HomeDirection is not affiliated with the USDA or any government agency.
Section 502 of the Housing Act of 1949, authorized the use of federal funds to help low- and very low-income persons purchase decent, safe, sanitary, and structurally sound homes in rural areas all across America.
Managed by the United States Department of Agriculture (USDA), this Section 502 funding is given out in the form of a loan that is known as the Rural USDA Direct Loan.
While this loan offers amazing benefits, it’s not for everyone. Use the information below to determine if it may be right for you. Reach out to us with questions.
Applicants must meet county income requirements (for example, $114k in King County, WA)
With payment assistance the monthly mortgage payment can be reduced to a low as an effective 1 percent interest rate.

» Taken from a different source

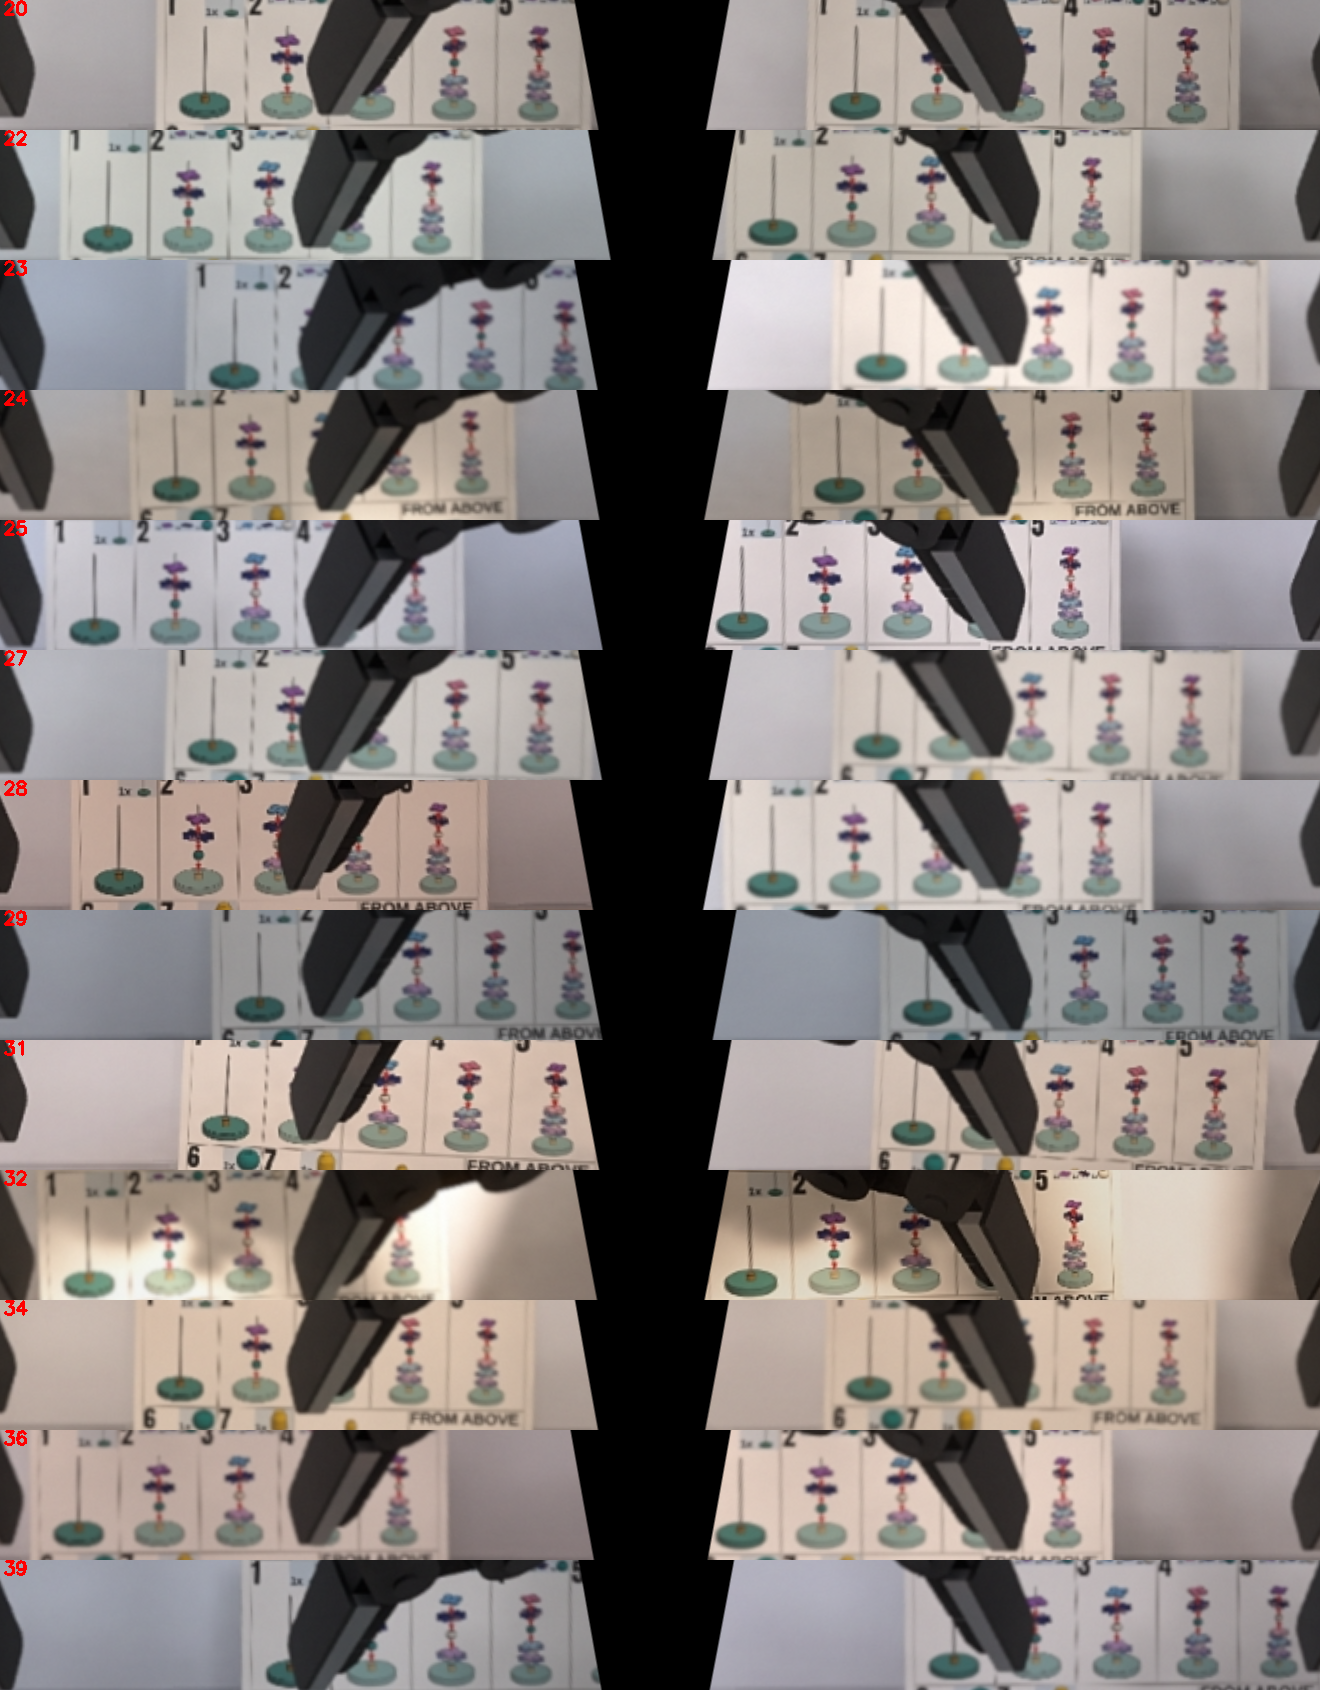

Those with assets over $15k can be required to use a portion of those assets.
No mortgage insurance.
The USDA Direct Loan program is designed for low and very low-income borrowers, who cannot secure financing through traditional means. Are you a good fit? We can usually tell with a single conversation as we take a quick look at your income, household size, credit history, and a few other factors. From there you would put together your application and send it in to the USDA. If approved, they will issue you a Certificate of Eligibility letter, which lays out all the funding details and lending limit, and is usually good for 120 days.
While this is a nationwide program, funding is specifically set aside for rural properties (don’t worry, there’s plenty out there). Each county has their own borrowing limits and every property’s taxes, insurance, and other expenses are also taken into account.